Many Barcelona fans were distraught at the end of Messi's glittering, trophy-laden career at the club he joined as a schoolboy.
But the arrival of Barcelona's all-time record scorer with 682 goals will boost PSG's ambitions to win the Champions League for the first time. Messi won four Champions League titles while at Barcelona, as well as 10 La Liga titles.
"It's going to be mad. After all, it's a legend who is arriving," said Florent Chauveau, a PSG fan who has been back and forth to the Bourget airport outside Paris every day since Sunday in the hope of seeing Messi arrive.
"I hope he knows it's been three days that we have been waiting and that he doesn't set off in his van without a little wave."
Fans at Bourget airport on Tuesday chanted: "Messi, Messi, Messi."
Messi is the latest big-name arrival at PSG on a free transfer this summer after coach Mauricio Pochettino's side snapped up Spanish defender Sergio Ramos after he left Real Madrid.

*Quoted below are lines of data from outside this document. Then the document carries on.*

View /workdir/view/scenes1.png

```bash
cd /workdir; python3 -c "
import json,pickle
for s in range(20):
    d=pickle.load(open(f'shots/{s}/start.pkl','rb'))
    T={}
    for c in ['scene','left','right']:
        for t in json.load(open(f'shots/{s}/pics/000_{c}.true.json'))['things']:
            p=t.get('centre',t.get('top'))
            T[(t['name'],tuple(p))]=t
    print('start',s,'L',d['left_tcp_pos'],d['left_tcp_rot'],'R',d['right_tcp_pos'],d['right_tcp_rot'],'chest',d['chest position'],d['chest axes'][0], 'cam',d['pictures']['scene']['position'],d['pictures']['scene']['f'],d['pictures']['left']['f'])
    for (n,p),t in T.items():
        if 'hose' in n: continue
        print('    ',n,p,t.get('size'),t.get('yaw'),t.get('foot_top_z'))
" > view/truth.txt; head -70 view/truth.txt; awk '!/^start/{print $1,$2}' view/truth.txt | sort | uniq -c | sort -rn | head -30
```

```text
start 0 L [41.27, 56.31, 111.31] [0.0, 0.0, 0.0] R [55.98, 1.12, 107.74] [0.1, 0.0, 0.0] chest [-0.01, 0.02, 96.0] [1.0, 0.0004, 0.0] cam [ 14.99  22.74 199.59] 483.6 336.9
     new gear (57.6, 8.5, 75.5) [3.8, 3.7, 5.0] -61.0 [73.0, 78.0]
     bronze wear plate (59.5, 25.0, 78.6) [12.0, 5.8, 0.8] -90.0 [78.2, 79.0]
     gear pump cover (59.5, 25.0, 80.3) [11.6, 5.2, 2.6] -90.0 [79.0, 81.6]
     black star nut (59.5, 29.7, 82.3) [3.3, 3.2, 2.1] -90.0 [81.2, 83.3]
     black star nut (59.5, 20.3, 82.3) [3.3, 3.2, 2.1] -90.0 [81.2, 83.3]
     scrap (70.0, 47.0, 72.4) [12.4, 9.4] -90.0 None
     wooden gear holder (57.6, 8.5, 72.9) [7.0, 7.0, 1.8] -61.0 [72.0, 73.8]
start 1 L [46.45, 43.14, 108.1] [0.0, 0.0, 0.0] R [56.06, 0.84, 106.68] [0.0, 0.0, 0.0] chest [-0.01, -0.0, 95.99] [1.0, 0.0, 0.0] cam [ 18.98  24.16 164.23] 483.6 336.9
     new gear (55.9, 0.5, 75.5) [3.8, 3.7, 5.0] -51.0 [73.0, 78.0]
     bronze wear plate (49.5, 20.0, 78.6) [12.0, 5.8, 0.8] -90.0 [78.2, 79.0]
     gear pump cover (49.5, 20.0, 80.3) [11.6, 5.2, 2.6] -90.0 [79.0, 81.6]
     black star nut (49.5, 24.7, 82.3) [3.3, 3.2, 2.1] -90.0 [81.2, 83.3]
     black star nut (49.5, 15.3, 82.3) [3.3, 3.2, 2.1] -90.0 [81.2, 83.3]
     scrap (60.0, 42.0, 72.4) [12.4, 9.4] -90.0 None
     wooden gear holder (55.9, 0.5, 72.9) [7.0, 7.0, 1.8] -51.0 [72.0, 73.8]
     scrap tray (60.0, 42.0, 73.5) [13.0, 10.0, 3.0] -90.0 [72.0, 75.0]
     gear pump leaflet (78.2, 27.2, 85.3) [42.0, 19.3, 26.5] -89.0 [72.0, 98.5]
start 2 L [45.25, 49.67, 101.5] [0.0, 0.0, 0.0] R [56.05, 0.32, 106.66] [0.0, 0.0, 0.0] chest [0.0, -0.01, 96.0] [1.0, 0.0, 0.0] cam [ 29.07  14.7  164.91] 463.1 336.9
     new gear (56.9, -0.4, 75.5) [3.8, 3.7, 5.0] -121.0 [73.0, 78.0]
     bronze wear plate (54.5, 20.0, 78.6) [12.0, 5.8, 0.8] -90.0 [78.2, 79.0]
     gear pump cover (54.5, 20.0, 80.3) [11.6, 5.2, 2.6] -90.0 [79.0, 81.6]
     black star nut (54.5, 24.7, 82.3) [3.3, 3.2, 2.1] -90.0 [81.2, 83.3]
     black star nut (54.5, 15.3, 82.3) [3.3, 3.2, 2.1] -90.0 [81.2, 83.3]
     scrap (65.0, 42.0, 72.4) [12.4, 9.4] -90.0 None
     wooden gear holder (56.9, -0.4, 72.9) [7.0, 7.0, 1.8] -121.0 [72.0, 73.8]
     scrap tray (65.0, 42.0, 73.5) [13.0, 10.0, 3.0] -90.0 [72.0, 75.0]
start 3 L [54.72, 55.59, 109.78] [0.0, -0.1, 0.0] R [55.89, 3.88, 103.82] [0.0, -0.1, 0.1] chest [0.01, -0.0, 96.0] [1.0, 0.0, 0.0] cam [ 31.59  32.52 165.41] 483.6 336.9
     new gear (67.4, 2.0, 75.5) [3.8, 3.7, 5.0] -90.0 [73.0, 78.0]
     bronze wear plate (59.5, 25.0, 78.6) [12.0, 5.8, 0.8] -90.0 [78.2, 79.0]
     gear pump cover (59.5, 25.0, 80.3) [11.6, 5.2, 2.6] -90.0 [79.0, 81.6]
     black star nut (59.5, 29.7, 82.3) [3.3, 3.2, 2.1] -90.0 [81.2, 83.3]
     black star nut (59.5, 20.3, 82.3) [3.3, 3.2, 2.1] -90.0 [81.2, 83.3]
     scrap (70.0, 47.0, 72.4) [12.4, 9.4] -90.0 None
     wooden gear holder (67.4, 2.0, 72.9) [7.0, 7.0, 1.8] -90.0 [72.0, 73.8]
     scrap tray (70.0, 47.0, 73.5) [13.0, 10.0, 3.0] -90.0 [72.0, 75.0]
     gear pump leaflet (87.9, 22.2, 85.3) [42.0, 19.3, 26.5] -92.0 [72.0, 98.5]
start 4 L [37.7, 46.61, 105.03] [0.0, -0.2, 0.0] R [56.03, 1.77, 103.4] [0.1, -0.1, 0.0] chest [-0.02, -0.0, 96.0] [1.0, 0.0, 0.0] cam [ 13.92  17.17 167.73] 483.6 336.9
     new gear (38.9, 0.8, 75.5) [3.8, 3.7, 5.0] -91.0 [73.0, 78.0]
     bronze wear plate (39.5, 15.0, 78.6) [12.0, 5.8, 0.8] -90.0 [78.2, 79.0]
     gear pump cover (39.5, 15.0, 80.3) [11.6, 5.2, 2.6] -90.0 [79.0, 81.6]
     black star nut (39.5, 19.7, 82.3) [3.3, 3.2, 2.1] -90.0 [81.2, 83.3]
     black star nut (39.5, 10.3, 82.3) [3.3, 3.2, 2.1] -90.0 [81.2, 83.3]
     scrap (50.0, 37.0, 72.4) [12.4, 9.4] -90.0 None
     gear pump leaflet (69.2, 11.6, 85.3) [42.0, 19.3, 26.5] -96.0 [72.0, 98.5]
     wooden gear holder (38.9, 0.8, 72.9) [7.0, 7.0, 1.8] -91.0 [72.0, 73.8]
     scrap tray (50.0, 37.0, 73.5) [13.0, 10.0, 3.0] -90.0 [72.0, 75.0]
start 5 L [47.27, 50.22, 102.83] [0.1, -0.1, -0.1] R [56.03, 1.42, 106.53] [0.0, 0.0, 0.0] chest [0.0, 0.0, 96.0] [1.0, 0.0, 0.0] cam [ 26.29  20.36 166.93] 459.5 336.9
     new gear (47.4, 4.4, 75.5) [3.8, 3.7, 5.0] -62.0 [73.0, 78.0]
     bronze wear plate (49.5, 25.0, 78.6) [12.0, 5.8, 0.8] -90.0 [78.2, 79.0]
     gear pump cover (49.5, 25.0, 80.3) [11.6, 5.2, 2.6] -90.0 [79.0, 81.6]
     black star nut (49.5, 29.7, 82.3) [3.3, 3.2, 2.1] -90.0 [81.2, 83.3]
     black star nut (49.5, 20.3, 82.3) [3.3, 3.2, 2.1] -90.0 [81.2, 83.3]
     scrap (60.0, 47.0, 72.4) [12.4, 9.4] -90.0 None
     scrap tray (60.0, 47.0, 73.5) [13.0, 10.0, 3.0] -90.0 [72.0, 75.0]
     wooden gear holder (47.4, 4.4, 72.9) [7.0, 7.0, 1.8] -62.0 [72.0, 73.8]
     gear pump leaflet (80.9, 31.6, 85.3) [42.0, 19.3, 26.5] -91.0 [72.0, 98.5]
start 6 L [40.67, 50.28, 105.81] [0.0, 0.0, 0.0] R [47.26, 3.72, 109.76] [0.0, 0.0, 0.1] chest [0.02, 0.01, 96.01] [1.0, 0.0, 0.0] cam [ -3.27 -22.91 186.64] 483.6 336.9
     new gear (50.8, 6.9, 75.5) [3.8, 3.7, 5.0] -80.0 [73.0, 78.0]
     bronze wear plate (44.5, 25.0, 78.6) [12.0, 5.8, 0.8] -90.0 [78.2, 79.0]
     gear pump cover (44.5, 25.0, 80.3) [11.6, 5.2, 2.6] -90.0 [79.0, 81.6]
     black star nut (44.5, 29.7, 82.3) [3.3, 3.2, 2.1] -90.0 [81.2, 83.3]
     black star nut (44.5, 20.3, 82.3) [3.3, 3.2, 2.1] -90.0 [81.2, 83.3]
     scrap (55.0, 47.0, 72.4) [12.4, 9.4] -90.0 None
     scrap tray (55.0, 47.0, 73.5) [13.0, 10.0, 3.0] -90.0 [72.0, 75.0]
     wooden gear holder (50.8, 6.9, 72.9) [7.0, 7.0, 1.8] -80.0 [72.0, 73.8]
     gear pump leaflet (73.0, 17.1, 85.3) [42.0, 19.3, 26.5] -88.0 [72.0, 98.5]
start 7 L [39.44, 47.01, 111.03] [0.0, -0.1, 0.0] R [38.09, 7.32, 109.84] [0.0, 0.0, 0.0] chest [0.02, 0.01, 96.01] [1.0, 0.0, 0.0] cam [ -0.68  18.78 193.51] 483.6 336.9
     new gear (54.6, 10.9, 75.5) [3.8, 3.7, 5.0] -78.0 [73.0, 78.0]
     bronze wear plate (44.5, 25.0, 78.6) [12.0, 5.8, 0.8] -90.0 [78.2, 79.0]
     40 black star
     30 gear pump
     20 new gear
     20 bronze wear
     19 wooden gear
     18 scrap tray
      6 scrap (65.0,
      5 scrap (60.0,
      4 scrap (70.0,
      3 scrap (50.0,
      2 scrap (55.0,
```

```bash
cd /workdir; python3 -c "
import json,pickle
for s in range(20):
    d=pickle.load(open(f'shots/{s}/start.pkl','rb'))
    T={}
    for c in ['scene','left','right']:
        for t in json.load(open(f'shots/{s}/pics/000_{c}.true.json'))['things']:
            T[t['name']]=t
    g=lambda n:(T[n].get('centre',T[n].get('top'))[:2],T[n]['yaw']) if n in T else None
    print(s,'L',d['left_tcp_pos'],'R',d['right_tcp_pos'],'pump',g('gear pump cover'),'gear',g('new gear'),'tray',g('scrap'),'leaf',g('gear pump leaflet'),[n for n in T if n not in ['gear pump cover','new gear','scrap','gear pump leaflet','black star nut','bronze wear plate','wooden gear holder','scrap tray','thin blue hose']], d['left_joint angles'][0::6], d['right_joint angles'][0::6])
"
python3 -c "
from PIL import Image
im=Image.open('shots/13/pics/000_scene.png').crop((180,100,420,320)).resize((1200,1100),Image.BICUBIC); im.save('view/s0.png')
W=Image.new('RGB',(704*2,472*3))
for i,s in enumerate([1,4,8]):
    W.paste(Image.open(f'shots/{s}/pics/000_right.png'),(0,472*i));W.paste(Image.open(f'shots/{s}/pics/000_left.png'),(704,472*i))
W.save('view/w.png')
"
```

Dutch midfielder Georginio Wijnaldum also joined after running down his contract with Liverpool.
Italy's Euro 2020-winning goalkeeper Gianluigi Donnarumma has also joined after his contract with AC Milan ran out, while Moroccan fullback Achraf Hakimi joined from Inter Milan for a reported 60 million euros ($70 million).
The arrival of Messi, whose last contract with Barcelona was worth a total of 555 million euros and reported to be the most lucrative in world sport, is also set to provoke a renewed new debate about UEFA's financial fair play rules.
The rules were first introduced in 2009 to restrict some of the worst excesses of the game but have been criticised by some leading figures for being ineffective.